La Boswellia è generalmente ben tollerata.

Possibili effetti collaterali

Disturbi gastrointestinali lievi

Reazioni cutanee rare

Avvertenze

Uso sconsigliato in gravidanza (potenziale effetto uterotonico)

Cautela nei pazienti in terapia con:

Inibitori dei leucotrieni (possibile effetto sinergico)

Farmaci antinfiammatori

Ruolo nella medicina integrata del dolore

La Boswellia serrata si inserisce efficacemente in un modello di medicina integrata, contribuendo a:

Modulazione dell’infiammazione cronica

Riduzione del dolore

Miglioramento della qualità di vita

L’associazione con altre strategie (nutrizione antinfiammatoria, esercizio fisico, gestione dello stress) consente un approccio più completo e sostenibile nel lungo termine.

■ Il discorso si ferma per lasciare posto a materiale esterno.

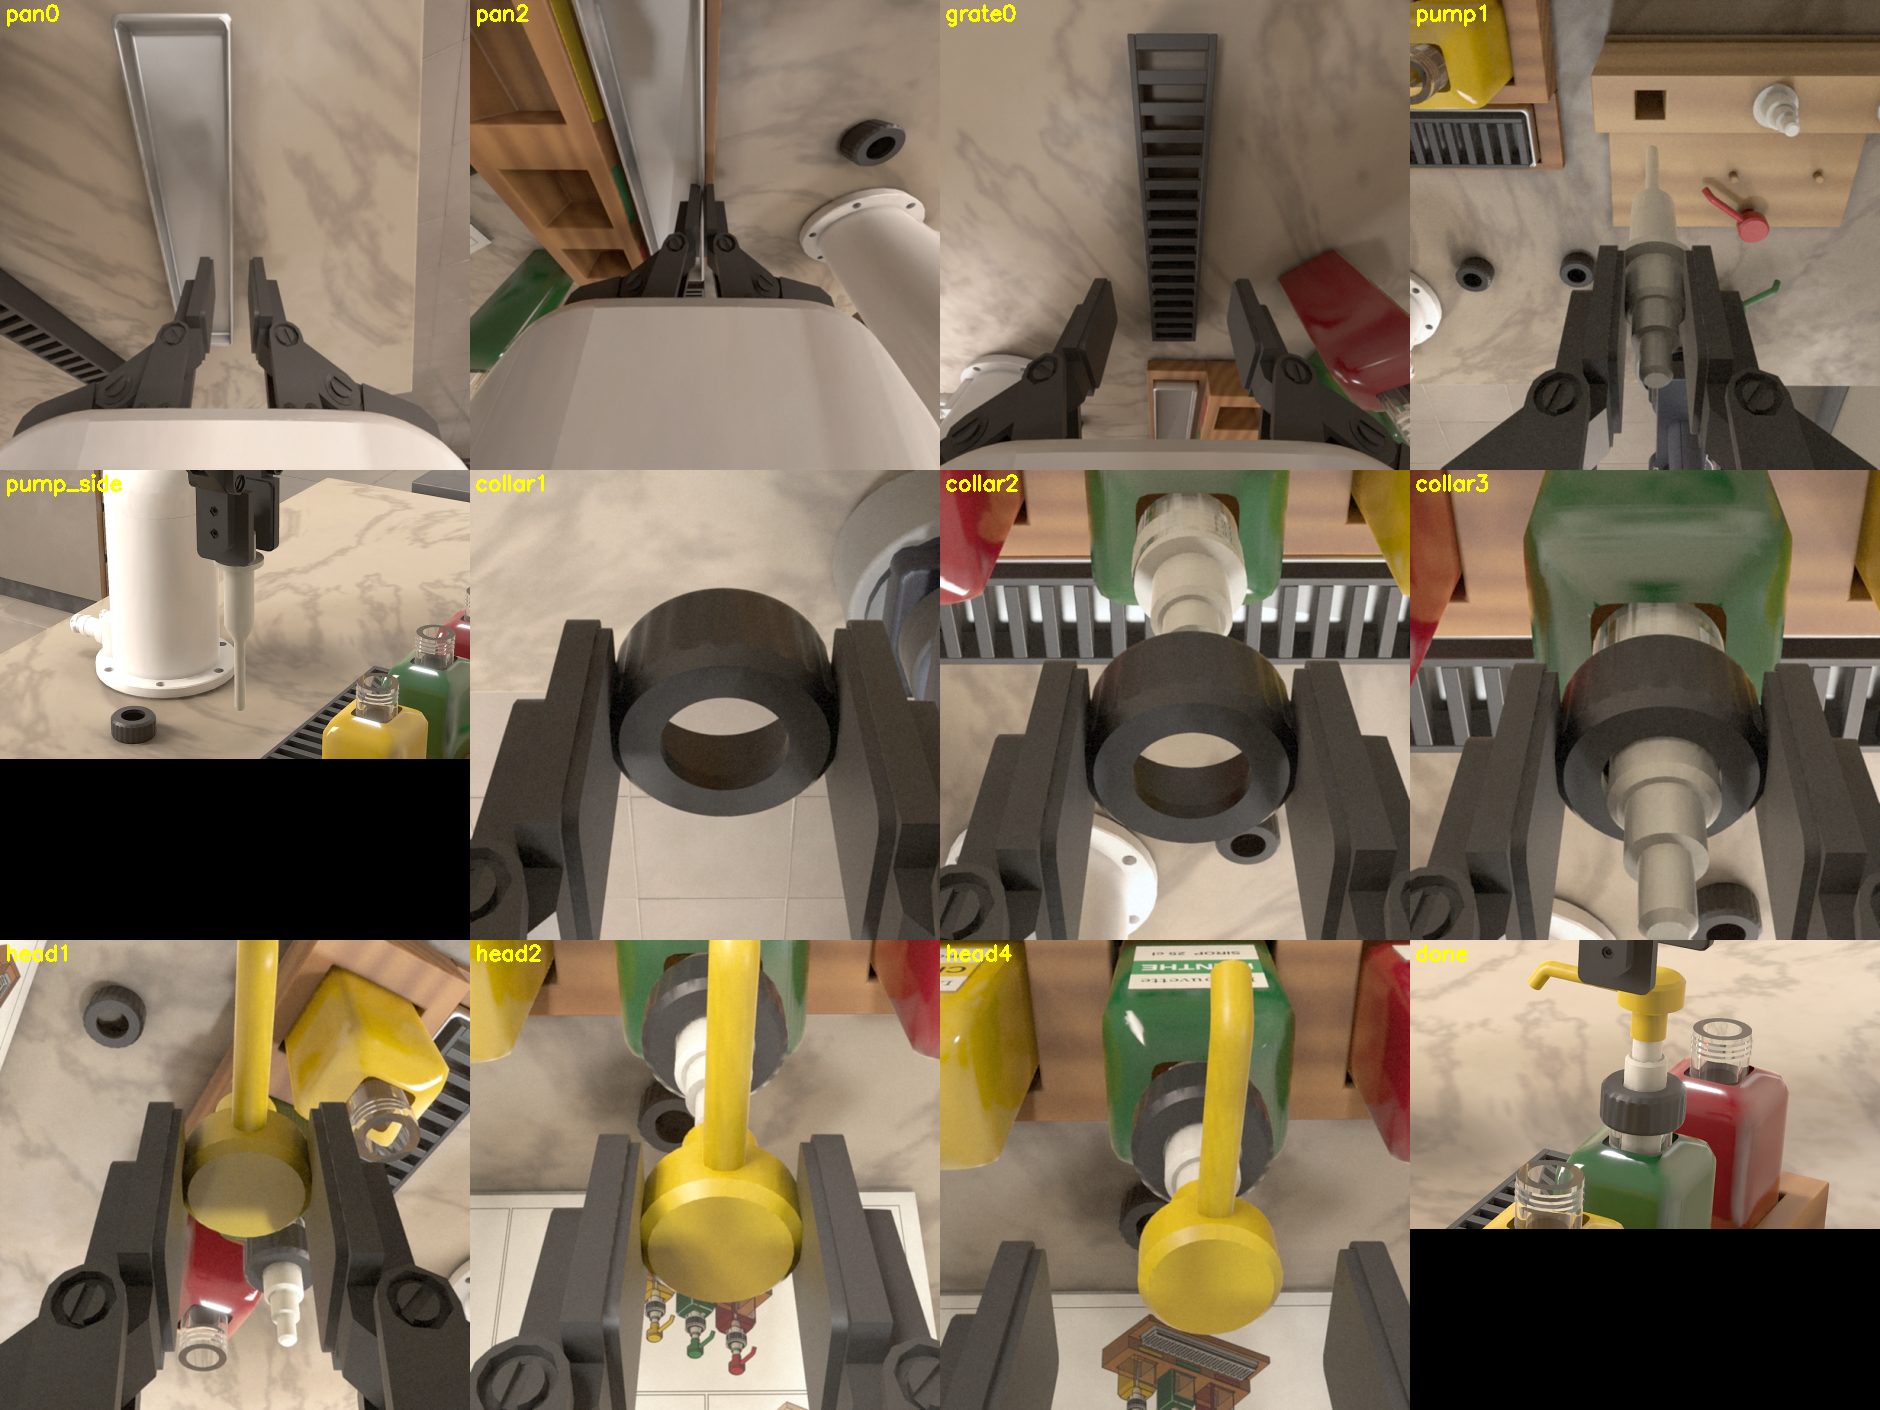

La Boswellia serrata rappresenta una delle principali risorse fitoterapiche nel trattamento del dolore cronico di origine infiammatoria. Le evidenze scientifiche supportano il suo utilizzo come complemento alla terapia convenzionale, con un buon profilo di efficacia e sicurezza.

Riferimenti bibliografici essenziali

  • Sengupta K. et al. A double blind, randomized, placebo controlled study of the efficacy and safety of 5-Loxin for treatment of osteoarthritis. Arthritis Research & Therapy.
  • Vishal A.A. et al. A double blind, randomized, placebo controlled clinical study evaluates the early efficacy of Aflapin in subjects with osteoarthritis. Int J Med Sci.
  • Ernst E. Frankincense: systematic review. BMJ.
  • Ammon H.P.T. Boswellic acids in chronic inflammatory diseases. Planta Medica.
  • Henrotin Y. et al. Nutraceuticals in osteoarthritis: Boswellia serrata. Phytomedicine.